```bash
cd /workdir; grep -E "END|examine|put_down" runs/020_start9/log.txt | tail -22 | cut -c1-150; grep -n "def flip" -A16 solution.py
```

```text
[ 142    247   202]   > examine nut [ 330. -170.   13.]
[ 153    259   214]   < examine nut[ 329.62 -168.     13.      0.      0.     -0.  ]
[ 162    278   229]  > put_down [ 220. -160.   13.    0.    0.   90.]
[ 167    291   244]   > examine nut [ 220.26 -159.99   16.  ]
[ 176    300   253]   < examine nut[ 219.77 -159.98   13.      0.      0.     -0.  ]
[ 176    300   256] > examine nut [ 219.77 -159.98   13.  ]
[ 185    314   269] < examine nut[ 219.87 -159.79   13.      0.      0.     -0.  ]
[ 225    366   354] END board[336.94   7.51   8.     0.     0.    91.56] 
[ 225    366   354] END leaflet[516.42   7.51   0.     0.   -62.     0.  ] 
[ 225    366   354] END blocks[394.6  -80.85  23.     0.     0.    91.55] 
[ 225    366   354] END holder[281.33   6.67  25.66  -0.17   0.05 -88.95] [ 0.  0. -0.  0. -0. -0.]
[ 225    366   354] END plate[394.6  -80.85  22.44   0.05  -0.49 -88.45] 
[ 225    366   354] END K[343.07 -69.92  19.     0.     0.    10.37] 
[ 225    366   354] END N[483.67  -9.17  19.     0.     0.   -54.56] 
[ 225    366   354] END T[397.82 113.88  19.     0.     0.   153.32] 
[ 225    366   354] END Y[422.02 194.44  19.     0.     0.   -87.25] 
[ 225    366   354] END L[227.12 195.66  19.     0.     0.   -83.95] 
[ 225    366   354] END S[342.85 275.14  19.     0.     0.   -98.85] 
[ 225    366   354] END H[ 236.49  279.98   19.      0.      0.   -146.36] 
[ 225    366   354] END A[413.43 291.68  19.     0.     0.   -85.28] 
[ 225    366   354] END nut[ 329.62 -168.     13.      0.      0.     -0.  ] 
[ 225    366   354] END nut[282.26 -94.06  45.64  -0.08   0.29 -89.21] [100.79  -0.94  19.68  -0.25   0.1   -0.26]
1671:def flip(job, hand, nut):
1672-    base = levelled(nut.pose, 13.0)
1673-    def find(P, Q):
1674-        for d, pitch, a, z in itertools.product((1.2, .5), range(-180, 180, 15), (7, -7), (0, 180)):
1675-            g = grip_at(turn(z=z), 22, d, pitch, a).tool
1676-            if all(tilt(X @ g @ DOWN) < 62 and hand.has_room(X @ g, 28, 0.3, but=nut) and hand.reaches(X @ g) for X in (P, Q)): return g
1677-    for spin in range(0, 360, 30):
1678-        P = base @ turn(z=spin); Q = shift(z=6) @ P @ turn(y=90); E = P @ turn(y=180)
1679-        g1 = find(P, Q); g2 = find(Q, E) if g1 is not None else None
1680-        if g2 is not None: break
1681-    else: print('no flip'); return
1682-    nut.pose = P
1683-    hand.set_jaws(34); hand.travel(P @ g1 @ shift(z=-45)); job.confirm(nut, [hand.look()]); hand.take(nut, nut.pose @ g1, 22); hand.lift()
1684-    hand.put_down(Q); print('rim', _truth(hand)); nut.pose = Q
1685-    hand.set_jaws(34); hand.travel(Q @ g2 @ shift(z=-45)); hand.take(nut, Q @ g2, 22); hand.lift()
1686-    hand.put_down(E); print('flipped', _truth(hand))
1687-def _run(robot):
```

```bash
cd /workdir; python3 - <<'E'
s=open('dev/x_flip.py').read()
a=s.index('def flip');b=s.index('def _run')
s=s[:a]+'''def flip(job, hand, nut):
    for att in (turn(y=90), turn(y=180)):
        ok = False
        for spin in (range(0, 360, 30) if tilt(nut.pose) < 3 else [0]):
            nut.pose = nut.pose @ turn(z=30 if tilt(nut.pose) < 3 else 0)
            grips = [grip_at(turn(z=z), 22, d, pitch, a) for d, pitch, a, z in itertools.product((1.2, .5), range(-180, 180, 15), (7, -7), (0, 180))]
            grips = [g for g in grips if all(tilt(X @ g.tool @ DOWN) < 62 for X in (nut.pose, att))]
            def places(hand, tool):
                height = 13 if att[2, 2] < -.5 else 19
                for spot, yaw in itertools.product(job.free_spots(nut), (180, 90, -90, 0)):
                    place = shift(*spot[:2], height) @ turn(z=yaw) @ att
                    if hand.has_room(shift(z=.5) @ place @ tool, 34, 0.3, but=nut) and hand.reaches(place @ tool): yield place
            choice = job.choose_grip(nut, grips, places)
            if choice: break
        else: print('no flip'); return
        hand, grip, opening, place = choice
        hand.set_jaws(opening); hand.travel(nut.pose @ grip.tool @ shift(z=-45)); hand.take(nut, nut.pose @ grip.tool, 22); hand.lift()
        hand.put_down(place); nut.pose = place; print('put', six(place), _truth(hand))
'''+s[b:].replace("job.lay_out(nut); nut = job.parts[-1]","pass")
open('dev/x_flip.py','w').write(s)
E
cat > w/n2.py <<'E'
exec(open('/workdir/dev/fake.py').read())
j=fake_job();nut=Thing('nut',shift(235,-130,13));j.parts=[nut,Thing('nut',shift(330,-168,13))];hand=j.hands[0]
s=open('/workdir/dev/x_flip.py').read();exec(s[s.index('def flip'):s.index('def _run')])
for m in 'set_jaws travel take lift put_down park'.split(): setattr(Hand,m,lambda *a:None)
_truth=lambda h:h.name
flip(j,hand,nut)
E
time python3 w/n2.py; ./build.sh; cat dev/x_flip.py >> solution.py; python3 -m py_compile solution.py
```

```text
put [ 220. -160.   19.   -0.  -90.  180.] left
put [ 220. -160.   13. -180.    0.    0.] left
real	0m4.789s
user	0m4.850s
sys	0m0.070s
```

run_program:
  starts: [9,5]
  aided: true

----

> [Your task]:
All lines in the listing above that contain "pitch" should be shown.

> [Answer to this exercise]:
1674-        for d, pitch, a, z in itertools.product((1.2, .5), range(-180, 180, 15), (7, -7), (0, 180)):
1675-            g = grip_at(turn(z=z), 22, d, pitch, a).tool
            grips = [grip_at(turn(z=z), 22, d, pitch, a) for d, pitch, a, z in itertools.product((1.2, .5), range(-180, 180, 15), (7, -7), (0, 180))]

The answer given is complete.